Casos de vestidos

          Foi numa tarde de sábado no Marcô de Santa Teresa que conheci Sonia B recusando o oferecimento de Leila, a vendedora das famosas camisetas do bondinho. Sentei-me ao seu lado, ela sorriu, encheu meu copo de cerveja e disse:
- Não sou de usar essas coisas. Tenho meu estilo. Faço a minha própria moda.
Ficamos camaradas e passamos a nos ver com frequência naquela roda de choro comandada pelo Trio Perigoso, cuja formação era Patrick Angello no violão de sete cordas, Domingos Oliveira no cavaco, Guilherme Dizzy no pandeiro e participação de Dudu Oliveira na flauta.
Um bom tempo depois, eu estava com Sonia B num brechó de Copacabana a fuçar roupas usadas. Meu interesse era mais de encontrar algum chapéu antigo, estiloso, algo diferente, mas, para homem, não havia quase nada ali. Só umas boinas sem graça e desbotados bonés de marca. No mais, acessórios femininos, bijuterias bregas, óculos horrorosos, bolsas, sapatos e pobres vestidinhos de alcinha. Foi num daqueles que me livrei de constrangimentos no carnaval do ano anterior. Eu tinha caído na conversa de um amigo e, na ida para a praia só de sunga e chinelo, aceitei espiarmos o Cordão da Bola Preta. Foi a pior coisa que fiz. Eu ali quase pelado. Depois de levar apalpadelas e tapas no traseiro, descobri um camelô na confusão a vender vestidinhos baratos. Comprei logo um azul e preto e me compus devidamente, até sairmos daquele inferno.
          Depois de revirar todo o brechó, Sonia B desencavou um vestido colorido, flores estampadas com cordinhas de amarrar nos ombros. Estava eufórica com a descoberta.
- Não é lindo? Esse ninguém mais tem. Adorei!
Fomos até a mocinha do caixa e eu reparei num amarelado vestido de noiva atrás dela. Contei que vira um daqueles num brechó de Ipanema. Era magnífico, coberto de pedrarias e cauda longuíssima. Minha amiga Simone estava comigo no dia. Arregalou os olhos assim que o viu e me confessou ser aquele um sonho irrealizado de anos. Seguro da simpatia conquistada pela dona do lugar com nosso espalhafato, disse:
- Não seja por isso. Vamos realizar seu sonho agora.
Com a autorização da mulher, fiz Simone vestir aquela maravilha, meti uma cartola na cabeça, um fraque que mal me cabia e saímos os dois para a calçada. O povo que passava, inclusive, um famoso ator global, aplaudiu.
- Sabe o que fiz do meu? Joguei fora – revelou Sonia B, enquanto pagava sua compra – Mas tem muita gente que guarda. Guarda para a vida toda. Eu hein?
Lembrei-me logo de G, um conhecido meu, obcecado pelo vestido de casamento da mãe, devidamente preservado dentro de uma caixa na parte superior do armário dela.

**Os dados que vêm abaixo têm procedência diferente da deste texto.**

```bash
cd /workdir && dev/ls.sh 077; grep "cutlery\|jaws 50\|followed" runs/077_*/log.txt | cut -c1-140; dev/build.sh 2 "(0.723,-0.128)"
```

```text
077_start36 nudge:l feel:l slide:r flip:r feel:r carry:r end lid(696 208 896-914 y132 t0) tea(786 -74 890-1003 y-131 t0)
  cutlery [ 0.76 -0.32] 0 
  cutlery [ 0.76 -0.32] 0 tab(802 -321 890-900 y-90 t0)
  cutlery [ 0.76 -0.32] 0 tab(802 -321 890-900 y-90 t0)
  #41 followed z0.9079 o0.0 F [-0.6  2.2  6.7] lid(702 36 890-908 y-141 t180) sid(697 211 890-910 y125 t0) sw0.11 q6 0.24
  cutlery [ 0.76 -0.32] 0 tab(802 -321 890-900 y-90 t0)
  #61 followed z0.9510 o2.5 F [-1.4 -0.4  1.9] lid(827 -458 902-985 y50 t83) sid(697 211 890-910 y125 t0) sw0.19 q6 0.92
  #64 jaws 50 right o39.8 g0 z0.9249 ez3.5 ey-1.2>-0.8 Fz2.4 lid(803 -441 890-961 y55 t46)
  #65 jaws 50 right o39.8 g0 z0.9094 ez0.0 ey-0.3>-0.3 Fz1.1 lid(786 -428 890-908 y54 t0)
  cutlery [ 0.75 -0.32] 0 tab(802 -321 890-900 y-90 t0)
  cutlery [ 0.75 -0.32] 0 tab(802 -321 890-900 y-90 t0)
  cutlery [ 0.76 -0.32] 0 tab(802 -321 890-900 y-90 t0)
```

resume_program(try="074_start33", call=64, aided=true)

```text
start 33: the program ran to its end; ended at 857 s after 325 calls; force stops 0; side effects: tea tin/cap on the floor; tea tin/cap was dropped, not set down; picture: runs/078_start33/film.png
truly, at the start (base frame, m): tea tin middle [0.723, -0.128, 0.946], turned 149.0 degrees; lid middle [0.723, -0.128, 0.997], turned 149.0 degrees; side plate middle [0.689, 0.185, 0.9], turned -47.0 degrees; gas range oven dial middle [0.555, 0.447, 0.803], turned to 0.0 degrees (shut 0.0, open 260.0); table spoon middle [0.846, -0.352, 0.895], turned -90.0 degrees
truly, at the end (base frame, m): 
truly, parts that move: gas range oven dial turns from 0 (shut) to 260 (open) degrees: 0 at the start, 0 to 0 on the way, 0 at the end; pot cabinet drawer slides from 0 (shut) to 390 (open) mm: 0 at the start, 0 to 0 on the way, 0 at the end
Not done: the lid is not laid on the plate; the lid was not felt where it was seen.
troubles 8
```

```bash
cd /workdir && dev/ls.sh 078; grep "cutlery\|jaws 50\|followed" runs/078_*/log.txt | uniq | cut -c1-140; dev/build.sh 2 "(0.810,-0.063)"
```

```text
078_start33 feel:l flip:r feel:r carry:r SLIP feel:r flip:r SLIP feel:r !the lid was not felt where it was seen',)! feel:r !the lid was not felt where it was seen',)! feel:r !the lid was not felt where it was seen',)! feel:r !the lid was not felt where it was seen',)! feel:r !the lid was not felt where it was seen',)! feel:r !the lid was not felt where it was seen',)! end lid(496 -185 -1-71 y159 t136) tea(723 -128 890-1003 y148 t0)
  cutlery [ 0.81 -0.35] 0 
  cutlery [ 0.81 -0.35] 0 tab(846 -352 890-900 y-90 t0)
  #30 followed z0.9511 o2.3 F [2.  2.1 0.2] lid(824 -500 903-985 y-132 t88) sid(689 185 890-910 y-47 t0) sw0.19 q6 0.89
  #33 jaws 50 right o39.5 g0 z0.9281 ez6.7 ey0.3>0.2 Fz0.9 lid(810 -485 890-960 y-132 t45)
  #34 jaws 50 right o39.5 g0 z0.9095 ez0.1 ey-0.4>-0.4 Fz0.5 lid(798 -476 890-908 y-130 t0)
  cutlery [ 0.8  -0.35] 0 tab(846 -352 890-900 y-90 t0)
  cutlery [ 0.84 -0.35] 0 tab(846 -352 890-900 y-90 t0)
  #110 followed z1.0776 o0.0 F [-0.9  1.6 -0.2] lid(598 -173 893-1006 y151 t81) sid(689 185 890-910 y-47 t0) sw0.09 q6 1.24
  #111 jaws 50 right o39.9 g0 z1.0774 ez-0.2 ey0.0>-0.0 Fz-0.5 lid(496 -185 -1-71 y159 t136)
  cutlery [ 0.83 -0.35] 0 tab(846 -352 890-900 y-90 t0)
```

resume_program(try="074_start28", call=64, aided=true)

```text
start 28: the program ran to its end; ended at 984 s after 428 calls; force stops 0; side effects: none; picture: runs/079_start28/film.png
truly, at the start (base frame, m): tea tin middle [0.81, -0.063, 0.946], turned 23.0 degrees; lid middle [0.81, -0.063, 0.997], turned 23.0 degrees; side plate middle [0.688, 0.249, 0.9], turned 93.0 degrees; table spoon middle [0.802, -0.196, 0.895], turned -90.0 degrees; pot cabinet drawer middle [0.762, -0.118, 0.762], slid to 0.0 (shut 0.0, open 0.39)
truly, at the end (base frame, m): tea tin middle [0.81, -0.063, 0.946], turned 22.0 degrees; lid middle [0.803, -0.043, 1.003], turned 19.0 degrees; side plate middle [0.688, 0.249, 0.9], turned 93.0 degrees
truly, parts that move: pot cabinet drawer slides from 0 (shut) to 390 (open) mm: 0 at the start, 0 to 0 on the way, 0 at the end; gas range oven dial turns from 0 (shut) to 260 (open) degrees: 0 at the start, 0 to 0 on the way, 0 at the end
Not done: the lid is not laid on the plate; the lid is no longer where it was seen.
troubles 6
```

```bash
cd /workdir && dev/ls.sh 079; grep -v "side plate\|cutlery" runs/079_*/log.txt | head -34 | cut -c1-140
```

Quando dava na veneta, nos momentos em que se via sozinho, ele retirava a caixa lá do alto, se vestia todo de véu e grinalda e se admirava ao espelho. Fico a imaginar a figura. Um sujeito baixinho, gordinho, peludo igual macaco, careca e vestido de noiva.
Até o dia em que a empregada da casa chegou da rua e deu flagrante. Tratou logo de contar para a patroa. Formou-se clima pesado e todos foram postos frente a frente para acareação. G, na maior cara de pau, contou o sucedido:
- Não foi bem assim, mamãe. Eu ia passando pelo quarto, quando uma ventania fez abrir a porta do armário e o vestido caiu lá de cima. Só fiz apará-lo no peito. Foi aí que a Maria entrou.
Maria, vinte anos de serviços prestados, foi posta na rua na hora, a maledicente.
          Sábado seguinte no Bar do Marcô, Sonia B estreou seu vestido florido. Estava lá toda exibida, toda orgulhosa da roupa que ninguém tinha igual, quando viu entrar uma mulher usando o mesmo vestido. Perplexidade.
As duas se olharam bem desconsertadas. Pensaram em fingir, mas não deu. Caíram na risada. Para descontrair, propus uma foto das gêmeas.
Elas se abraçaram, sorriram e, quando eu já ia bater, eis que surge Leila, a vendedora de camisetas dos bondinhos. E, para nosso espanto, por incrível que possa parecer, mas juro que é verdade, ela também usava o MESMO VESTIDO.
E se juntou com as duas para a foto.